首页 -> 2007年第3期

弗罗斯特的乡情孕育之所

作者:许广洁




  或许正是妻子的能干成全了弗罗斯特的随意任性。如同诗人在《未选择的路》(The Road Not Taken,1915)中写的:“黄色的树林里分出两条路/可惜我不能同时去涉足/我选择了少人行走的那条/这就造成了一切的差异”,日常生活中的弗罗斯特总是选择与众不同的做事原则。他坚持按照自己的节奏和方式行事:因为不喜欢早起,所以晌午、傍晚时分他去牛棚挤奶;因为觉得时宜不对,所以割草的季节他按兵不动,这与诗人坚定信念走自己创作道路的艺术主张有不谋而合之处。时间一长,周围的邻里都认为弗罗斯特是一个举止反常的怪人。但恰恰就是这样一个怪人却深得附近平克顿学院(Pinkerton Academy)师生的欢迎。

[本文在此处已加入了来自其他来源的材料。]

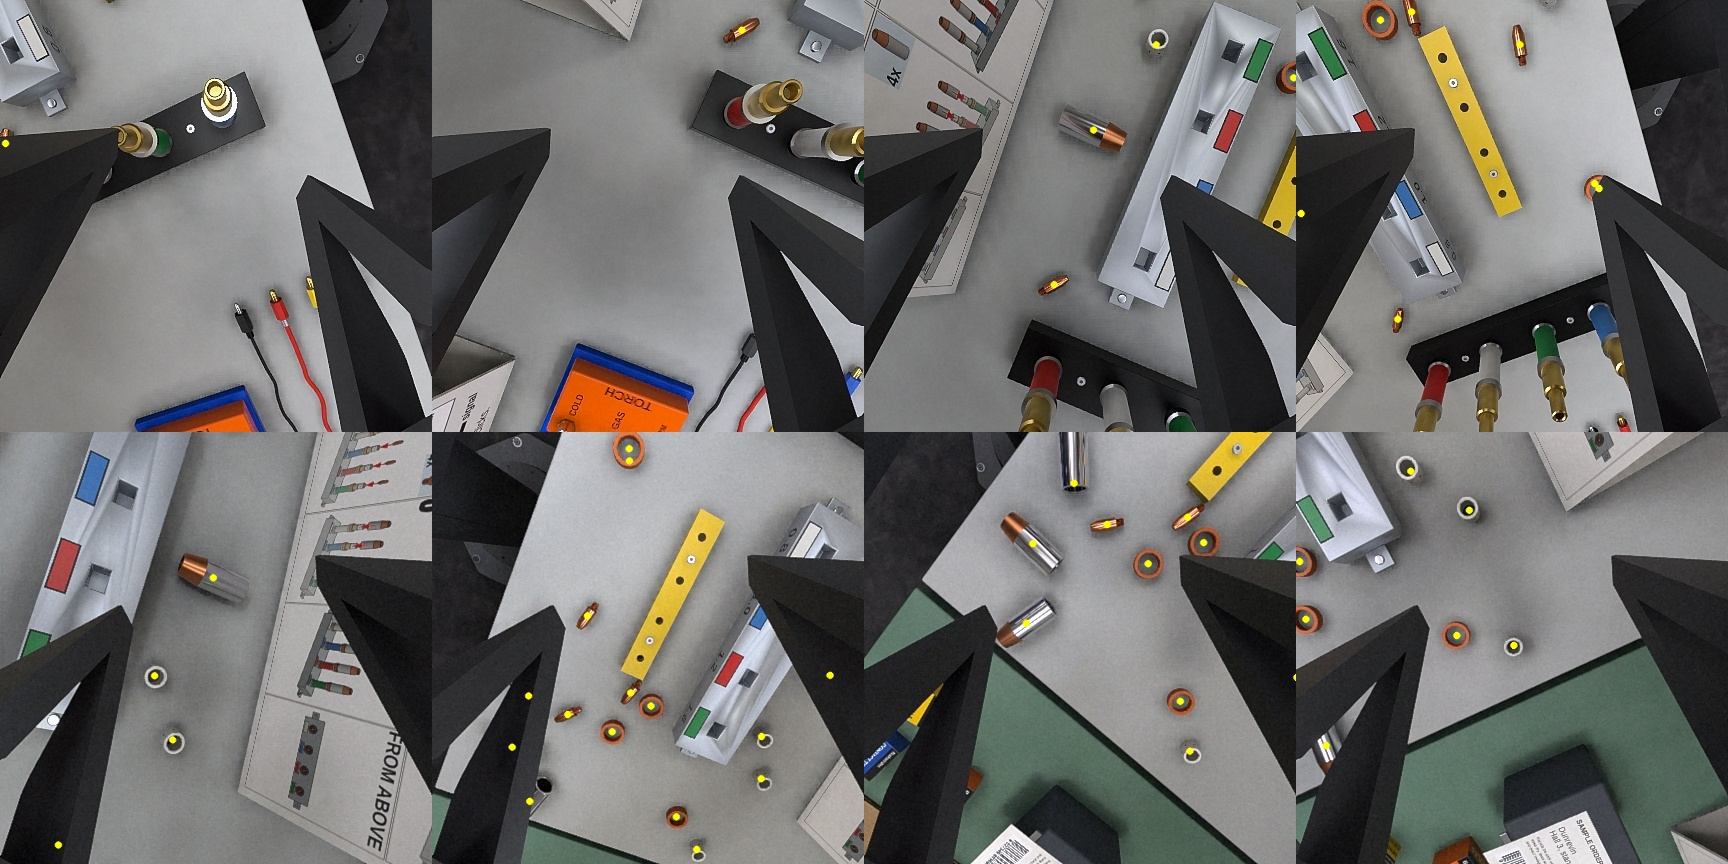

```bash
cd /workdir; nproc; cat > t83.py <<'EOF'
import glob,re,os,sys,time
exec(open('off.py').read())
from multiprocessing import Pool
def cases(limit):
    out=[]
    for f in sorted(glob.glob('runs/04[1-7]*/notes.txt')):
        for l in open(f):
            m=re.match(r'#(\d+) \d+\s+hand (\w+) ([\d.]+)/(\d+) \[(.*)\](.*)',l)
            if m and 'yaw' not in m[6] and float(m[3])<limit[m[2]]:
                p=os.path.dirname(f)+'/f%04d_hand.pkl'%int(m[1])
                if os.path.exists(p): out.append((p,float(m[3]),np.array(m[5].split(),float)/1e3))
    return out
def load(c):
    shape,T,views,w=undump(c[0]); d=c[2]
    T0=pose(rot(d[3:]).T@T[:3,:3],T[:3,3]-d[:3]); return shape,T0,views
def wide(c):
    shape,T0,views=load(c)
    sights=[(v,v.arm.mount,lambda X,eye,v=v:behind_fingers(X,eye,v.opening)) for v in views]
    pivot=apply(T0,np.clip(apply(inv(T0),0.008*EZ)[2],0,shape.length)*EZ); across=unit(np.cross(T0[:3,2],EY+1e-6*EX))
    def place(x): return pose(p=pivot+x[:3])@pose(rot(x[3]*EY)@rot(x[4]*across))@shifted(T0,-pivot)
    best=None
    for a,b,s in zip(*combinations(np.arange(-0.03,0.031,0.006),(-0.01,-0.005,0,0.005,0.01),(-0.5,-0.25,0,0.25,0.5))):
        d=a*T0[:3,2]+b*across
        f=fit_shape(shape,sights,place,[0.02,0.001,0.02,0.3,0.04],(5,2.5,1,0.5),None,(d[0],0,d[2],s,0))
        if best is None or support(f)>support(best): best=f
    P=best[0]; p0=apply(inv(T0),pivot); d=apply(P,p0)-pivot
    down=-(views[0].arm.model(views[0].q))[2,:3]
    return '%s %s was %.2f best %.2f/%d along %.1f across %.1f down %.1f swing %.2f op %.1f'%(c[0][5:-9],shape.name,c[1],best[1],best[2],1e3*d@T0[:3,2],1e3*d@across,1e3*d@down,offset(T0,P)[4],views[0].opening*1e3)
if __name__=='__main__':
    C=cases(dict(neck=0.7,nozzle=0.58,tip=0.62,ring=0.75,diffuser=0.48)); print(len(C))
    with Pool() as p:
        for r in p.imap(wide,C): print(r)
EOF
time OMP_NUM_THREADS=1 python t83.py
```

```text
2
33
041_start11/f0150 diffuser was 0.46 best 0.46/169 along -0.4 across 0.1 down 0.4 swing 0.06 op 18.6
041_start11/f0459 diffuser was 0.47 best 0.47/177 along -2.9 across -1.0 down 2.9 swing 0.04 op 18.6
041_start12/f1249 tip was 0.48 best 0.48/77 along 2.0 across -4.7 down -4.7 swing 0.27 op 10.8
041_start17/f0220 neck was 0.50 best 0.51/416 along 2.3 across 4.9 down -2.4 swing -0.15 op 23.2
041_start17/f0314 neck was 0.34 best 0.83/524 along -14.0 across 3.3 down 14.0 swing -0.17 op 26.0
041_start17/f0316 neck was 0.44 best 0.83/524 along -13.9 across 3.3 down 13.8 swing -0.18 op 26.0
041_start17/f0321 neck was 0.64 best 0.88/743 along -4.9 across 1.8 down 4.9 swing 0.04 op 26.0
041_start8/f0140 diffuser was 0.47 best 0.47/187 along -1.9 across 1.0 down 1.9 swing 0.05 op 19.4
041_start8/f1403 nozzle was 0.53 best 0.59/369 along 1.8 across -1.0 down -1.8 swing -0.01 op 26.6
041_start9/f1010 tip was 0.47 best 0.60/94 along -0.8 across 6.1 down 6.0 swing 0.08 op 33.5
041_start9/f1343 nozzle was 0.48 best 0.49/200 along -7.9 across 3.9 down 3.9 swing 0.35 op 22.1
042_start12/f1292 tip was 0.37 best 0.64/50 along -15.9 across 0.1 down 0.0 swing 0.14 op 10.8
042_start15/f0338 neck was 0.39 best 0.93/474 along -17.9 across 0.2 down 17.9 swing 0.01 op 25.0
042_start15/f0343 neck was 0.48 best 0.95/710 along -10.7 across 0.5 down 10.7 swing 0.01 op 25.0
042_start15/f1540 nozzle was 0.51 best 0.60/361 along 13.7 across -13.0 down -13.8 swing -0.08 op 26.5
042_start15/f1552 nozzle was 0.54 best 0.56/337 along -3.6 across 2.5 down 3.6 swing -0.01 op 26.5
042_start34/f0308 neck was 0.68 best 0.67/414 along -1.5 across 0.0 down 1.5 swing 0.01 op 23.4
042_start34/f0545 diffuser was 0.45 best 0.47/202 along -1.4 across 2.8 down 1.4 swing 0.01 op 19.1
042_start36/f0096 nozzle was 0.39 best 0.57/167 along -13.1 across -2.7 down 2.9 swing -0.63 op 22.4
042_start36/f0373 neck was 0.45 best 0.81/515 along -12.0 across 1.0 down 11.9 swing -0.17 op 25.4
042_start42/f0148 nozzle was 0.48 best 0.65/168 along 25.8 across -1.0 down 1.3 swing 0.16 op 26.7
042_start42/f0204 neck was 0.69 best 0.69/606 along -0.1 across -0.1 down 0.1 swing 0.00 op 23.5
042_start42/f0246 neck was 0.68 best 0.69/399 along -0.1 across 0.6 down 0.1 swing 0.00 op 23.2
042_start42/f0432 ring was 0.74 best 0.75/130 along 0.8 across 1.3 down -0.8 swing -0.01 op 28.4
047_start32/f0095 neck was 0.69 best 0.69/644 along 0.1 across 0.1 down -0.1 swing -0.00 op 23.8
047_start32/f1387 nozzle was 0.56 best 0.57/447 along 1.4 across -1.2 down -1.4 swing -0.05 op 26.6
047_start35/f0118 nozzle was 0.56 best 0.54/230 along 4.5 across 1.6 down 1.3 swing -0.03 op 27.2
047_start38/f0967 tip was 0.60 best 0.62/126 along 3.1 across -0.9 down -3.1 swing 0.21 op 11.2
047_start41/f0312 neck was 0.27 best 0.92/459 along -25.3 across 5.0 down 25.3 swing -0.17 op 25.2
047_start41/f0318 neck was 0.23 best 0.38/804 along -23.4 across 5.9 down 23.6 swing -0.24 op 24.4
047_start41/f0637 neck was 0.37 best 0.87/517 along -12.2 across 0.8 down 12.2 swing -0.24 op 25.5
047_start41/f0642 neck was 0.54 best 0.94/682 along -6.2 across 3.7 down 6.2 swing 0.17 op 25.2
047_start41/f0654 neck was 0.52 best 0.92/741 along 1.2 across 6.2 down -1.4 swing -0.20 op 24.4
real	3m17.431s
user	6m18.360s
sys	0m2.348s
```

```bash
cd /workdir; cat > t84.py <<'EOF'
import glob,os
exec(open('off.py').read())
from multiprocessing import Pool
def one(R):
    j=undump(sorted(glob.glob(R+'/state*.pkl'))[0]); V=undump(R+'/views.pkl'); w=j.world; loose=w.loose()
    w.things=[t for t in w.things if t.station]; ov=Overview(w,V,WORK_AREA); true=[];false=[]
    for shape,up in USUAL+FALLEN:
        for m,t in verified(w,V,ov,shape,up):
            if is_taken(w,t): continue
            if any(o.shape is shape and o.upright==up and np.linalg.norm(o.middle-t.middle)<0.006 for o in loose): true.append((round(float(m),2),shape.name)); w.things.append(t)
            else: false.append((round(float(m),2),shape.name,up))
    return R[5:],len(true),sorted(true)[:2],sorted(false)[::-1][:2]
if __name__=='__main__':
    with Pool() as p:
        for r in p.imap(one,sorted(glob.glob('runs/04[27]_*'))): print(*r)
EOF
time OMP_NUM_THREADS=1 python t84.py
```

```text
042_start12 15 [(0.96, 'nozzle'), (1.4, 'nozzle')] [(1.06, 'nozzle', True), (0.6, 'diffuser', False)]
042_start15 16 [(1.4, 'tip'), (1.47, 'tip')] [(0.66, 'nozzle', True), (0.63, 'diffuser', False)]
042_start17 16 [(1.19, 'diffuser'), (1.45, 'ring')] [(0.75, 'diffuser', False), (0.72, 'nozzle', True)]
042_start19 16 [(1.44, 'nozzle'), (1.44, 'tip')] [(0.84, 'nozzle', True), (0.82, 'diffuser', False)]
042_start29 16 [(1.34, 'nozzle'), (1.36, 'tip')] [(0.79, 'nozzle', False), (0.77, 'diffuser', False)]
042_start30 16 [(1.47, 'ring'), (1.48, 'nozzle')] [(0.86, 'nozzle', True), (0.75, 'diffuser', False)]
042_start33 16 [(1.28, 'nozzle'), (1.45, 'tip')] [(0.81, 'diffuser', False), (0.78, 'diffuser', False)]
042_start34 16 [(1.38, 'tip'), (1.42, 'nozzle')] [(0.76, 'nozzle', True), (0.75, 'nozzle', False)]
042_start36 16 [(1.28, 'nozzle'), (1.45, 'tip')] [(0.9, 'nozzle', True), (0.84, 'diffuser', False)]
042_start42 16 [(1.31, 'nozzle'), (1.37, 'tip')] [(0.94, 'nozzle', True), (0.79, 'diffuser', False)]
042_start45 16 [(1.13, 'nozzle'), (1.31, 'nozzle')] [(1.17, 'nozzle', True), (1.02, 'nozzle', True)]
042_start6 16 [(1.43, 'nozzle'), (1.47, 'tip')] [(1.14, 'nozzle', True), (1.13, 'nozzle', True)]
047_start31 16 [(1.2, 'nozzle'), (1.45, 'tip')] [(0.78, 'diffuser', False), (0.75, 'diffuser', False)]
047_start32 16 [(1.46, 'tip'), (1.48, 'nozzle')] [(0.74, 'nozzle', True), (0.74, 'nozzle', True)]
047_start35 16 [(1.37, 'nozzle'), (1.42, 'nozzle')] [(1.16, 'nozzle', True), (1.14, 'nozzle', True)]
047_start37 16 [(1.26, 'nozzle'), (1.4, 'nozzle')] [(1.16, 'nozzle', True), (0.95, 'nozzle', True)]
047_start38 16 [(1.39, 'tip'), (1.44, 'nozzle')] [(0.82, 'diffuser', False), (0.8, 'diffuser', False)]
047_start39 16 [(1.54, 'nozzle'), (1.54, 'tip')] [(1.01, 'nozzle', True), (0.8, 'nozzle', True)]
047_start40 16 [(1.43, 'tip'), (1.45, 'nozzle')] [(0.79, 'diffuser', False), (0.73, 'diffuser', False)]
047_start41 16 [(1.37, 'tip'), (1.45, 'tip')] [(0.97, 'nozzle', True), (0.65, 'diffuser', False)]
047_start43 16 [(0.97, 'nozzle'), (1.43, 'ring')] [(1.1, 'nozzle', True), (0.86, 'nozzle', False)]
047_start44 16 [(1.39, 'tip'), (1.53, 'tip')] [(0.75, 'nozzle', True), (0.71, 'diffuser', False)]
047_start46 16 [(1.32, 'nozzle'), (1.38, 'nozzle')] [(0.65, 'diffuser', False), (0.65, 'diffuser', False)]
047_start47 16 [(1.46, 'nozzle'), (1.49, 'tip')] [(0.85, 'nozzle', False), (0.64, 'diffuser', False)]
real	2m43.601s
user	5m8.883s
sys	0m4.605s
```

他们常常会在茶余饭后来到诗人的家中,与他一同谈论诗歌,品味莎士比亚、济慈等文人墨客的传世佳作。
  弗罗斯特热爱生活,走出房屋他依旧可以挖掘到兴趣的源泉。田间漫步就是诗人最热衷的一项户外活动。平时只要一有机会,他就会带领孩子们去感受大自然的亲切,探寻其中的奥秘。莱斯利是家中的长女,她在德里农庄生活的时间最长,自然留有的记忆也最深刻。1908年4月9日,八岁的她在自己的日记中这样写道,“我们的农场就像一个世界,里面有许多好玩的地方,但是又无需走出很远。我们几乎每天都会去一个地方。”可见,在孩子们的心目中,德里农庄就是一个蕴藏着无限生机的“游乐场”。不过,对于诗人弗罗斯特而言,它的价值应该远远不止于此。这里的一景一物和一人一事不仅为他提供了临摹的范本,也是让他思想驰骋的“催化剂”。有时,诗人会采取写实的手法,将家乡的风貌和村民的特征一览无遗地呈现在读者面前,挺拔茂密的树林、低矮簇拥的灌木丛,四处飘香的果园,鲜嫩湿润的菜地,啁啾的山鸟,展翅的雄鹰,等等,都在描绘之列。有时,他又会以寥寥几笔勾勒一个大体轮廓,再用心情为调色板,涂抹出色彩迥异、明亮有别的多种画面。而于德里农庄完成的一首《收割》(Mowing,1905)则表明,诗人不仅擅长写实和调色,更擅长用敏锐的直觉观察世界。“除它以外,木头边从来不会发出声音/就只有我的长镰对着大地耳语/它在说什么,我自己不是很清楚/或许是些关于太阳热度的问题/也许,是关于缺少声音——/那就是为什么它在耳语而没有说话”。诗中长镰舞动的节拍与诗句伸展的节奏上下交错,将读者顿时带入一个烈日高照的午后大地万籁俱静的世界。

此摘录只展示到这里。